A croquer
Le mystère de la bête du Gévaudan marque sombrement le règne de Louis XV. Tout commence en 1764 dans la petite province du Gévaudan en Lozère, région isolée aux routes désertes, lorsqu’une jeune fille de 14 ans, Jeanne Boulet, est retrouvée morte égorgée. La plaie laisse penser à une attaque par un animal sauvage et féroce. Cependant c’est le premier meurtre étrange d’une longue série puisque environ 130 cadavres de femmes et d’enfants seront ainsi retrouvés égorgés, voire démembrés et même décapités. La panique s’installe dans la région, plus personne n’ose aller garder les bêtes dans les prés de peur d’être tué à son tour.

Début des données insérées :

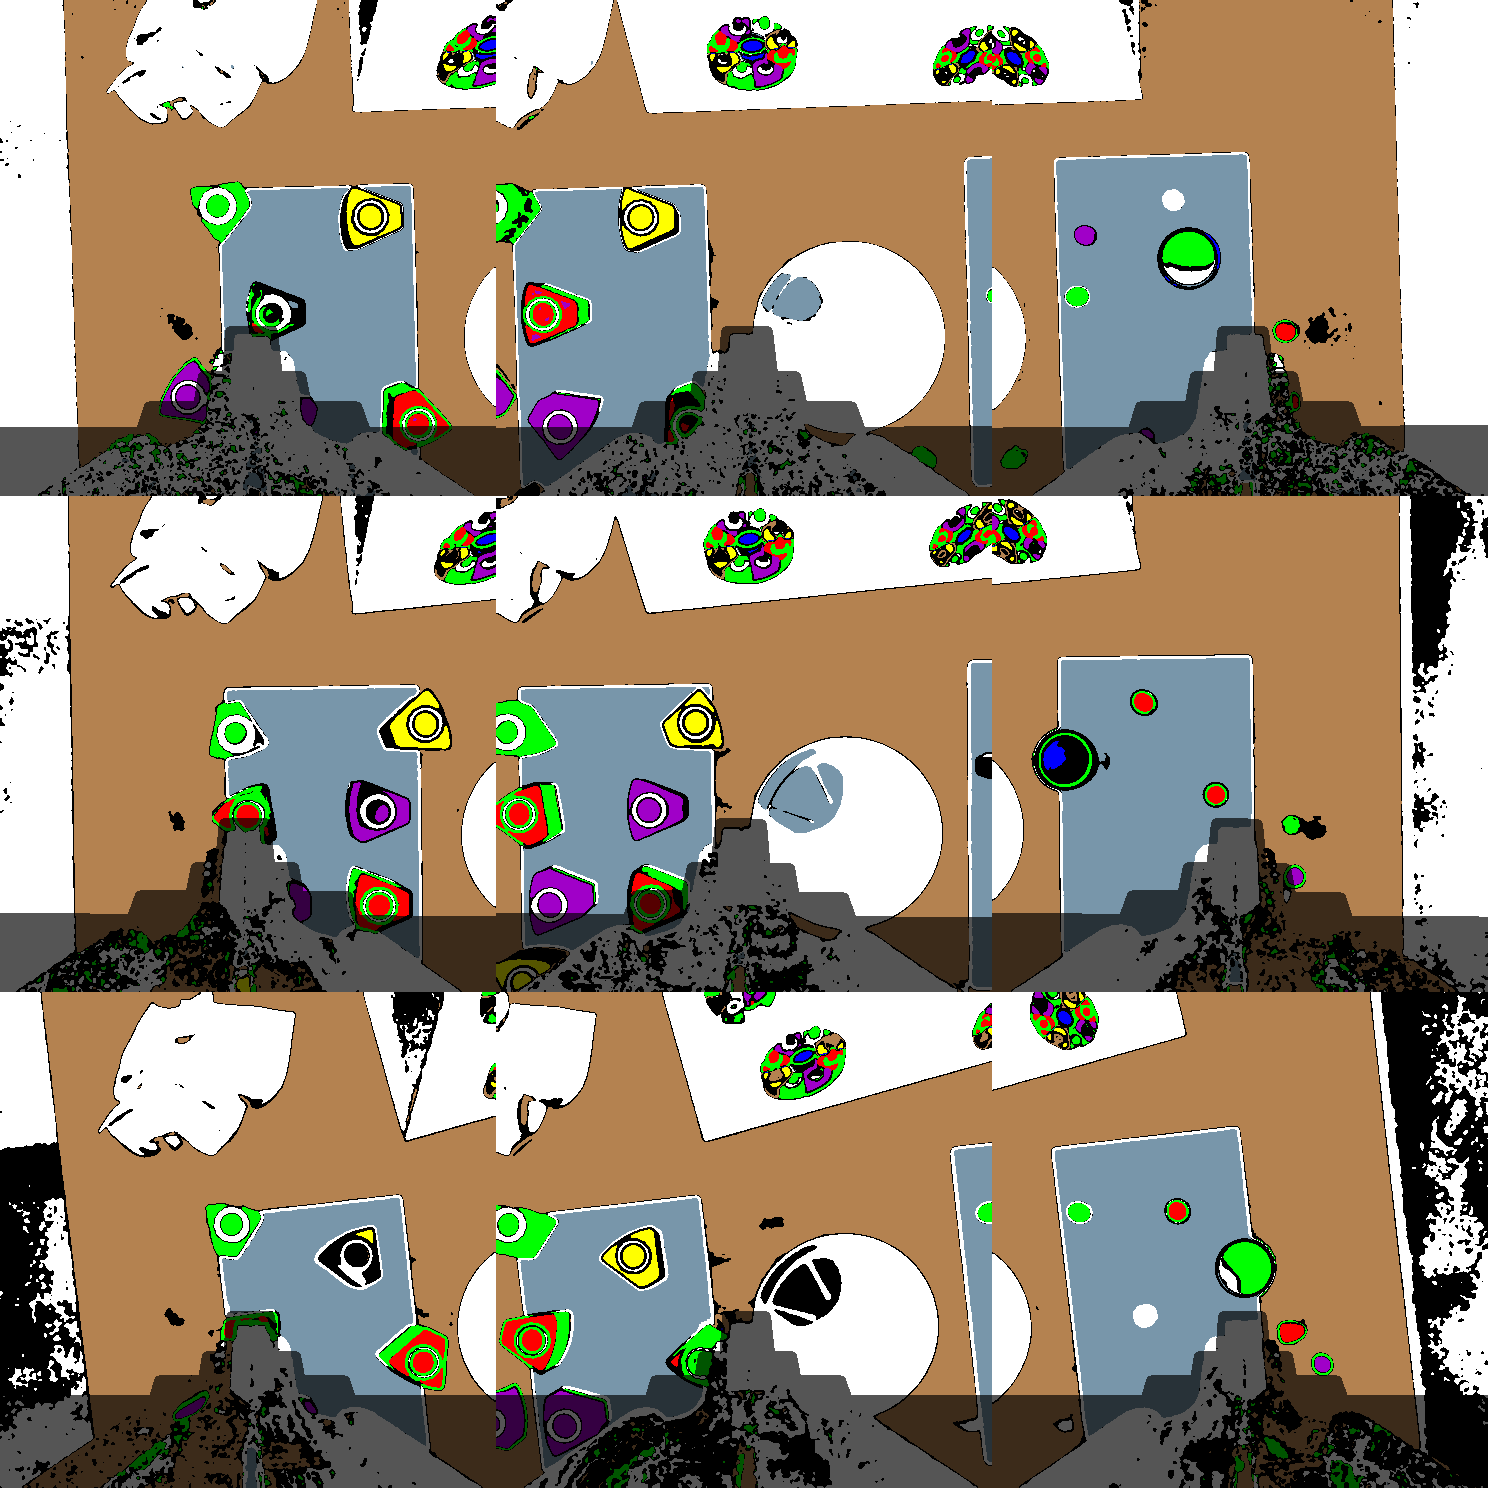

Comme c’est une région pauvre de France, éloignée des quelques progrès instaurés par Louis XV durant son règne, les familles envoient leurs enfants pour garder les troupeaux, et ils deviennent les principales victimes de cette bête que personne ne parvient à attraper. Il est à noter un élément important, si les victimes sont principalement des enfants ou des femmes et non des hommes, c’est parce qu’ils sont seuls dans les prés avec leurs troupeaux, non armés, tandis que les hommes sont groupés dans les champs et possèdent des faux ou des serpes. Si au départ les cadavres ne sont qu’égorgés, peu à peu la violence des attaques augmente, et l’état des cadavres est parfois calamiteux et horrible. A la fin de 1764, comme tout le monde pense qu’il s’agit d’un animal sauvage esseulé et affamé, une troupe de dragons part dans la forêt pour le traquer, mais les recherches restent vaines. Le capitaine des dragons, Duhamel, pense qu’il s’agit d’un loup et en fait tuer par dizaines sans que cela ne stoppe les attaques et va même les augmenter, poussant la fameuse bête à traquer les bergers dans les villages et les tuer sur place, parfois en plein jour.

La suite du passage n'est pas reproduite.